Average U.S. home prices climbed 12.95 percent in 2005 despite rising mortgage rates in the second half of last year, the Office of Federal Housing Enterprise Oversight said on Wednesday.
“Despite recent indications that a slowdown may be forthcoming, house price appreciation during 2005 continued to hover at near-record levels,” OFHEO Chief Economist Patrick Lawler said in a statement.
Home values appreciated 2.86 percent during the fourth quarter from the third quarter of 2005, at an annualized rate of 11.4 percent.
Prices have posted double-digit increases on record home sales amid low interest rates and increased buying of second homes for vacation, retirement or investment.
“While (price) deceleration continues in some areas, appreciation generally is still extremely strong,” Lawler said. ”Mortgage rates climbed significantly during the second half of last year, but the effect of that increase on price appreciation so far appears to be limited.”
Last year’s rate of appreciation is about double the historical average of 6.4 percent, according to Bankrate Inc.
Recent reports on new and existing home sales, however, point to a long-anticipated slowing. The risk is that consumers will start feeling less confident when their home equity growth ebbs, and they curb the spending that has been a major economic driver.
For the first time since the third quarter of 2003, OFHEO said, one of the regions in its index showed a four-quarter price decline. Prices in Burlington, North Carolina, fell about 1 percent between the fourth quarter of 2004 and fourth quarter of 2005.
Still, four-quarter home price gains reached all-time highs in 26 areas such as Orlando-Kissimmee, Florida, and El Paso, Texas.
The housing market appears at a crossroads, with sales slowing but prices in many regions steadily rising.
“One way to interpret it is that sellers may have only been willing to sell if they got the prices they were expecting,” said Dean Maki, chief U.S. economist at Barclays Capital. ”Fewer got that, so there were less actual transactions as prices continued to rise.”
Price appreciation should moderate this year, particularly with the inventory of unsold homes heading north, he said.
Buying power seen shrinking
Sales of existing homes slid 2.8 percent in January to the slowest pace in almost two years and the fifth straight monthly drop, the National Association of Realtors said on Tuesday.
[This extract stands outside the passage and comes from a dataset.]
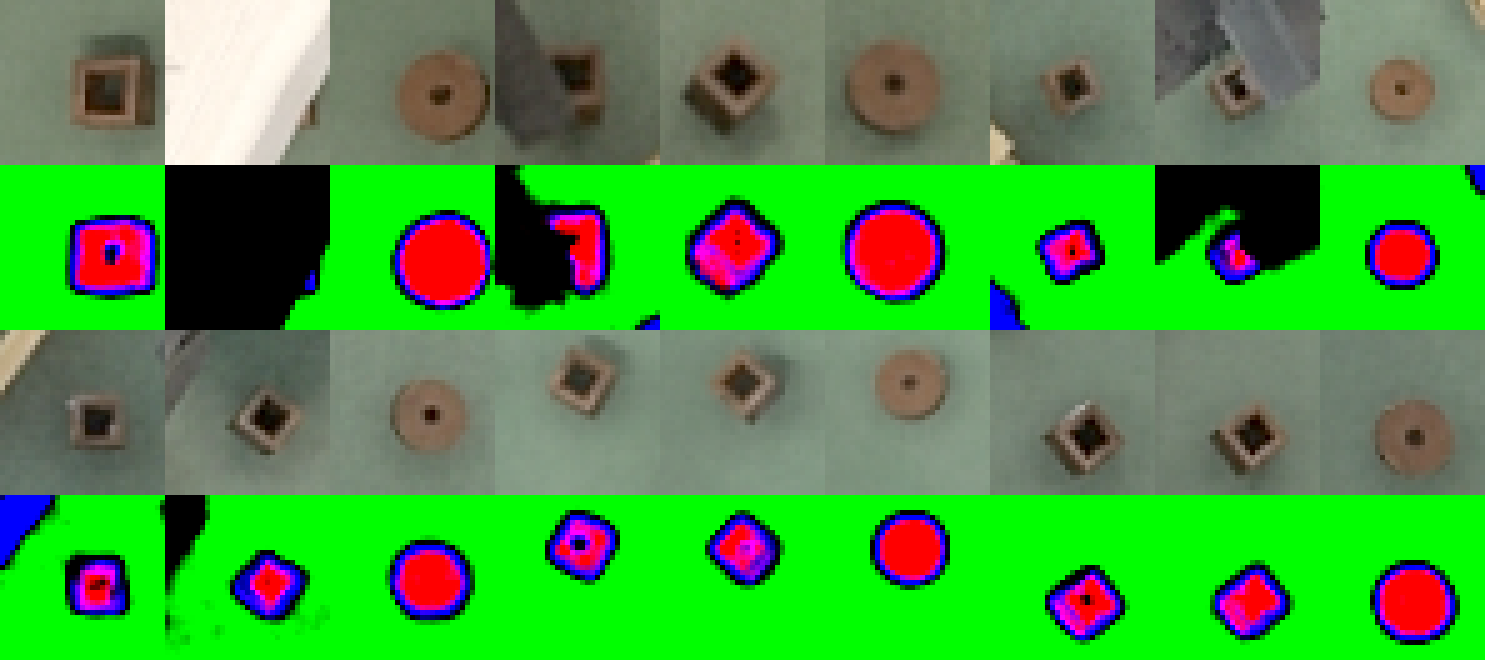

Meantime, the number of houses on the market hit a high last seen in 1998.
As sales slow from all-time peaks, prices should tail off along with consumer confidence and spending, according to economists.
“Fixed mortgages rates are still historically attractive” at about 6-1/4 percent on 30-year loans, said Greg McBride, senior financial analyst at Bankrate Inc. “If rates moved higher suddenly, closer to 7 percent, that would be a severe drag on consumer buying power.”
Flatter national growth in the low single digits over the next couple of years will most crimp spending by recent buyers that have not yet built up much home equity, he said.
Analysts stress that while home prices may slump in some coastal areas that posted the greatest increases this decade, the expectation on a national level is for a leveling of prices rather than a decline.
Arizona posted the greatest gains by a wide margin last year. Prices jumped 34.9 percent during the period, more than 8 percentage points above the rate in second-placed Florida.
Price growth along the East Coast from Maryland to Florida was the highest since OFHEO launched the house price index in 1975. Prices in the region leaped 17.8 percent in the most recent four quarters, OFHEO said.
Home prices rose at the slowest rate in the East North Central division, which includes Michigan, Wisconsin, Illinois, Indiana and Ohio.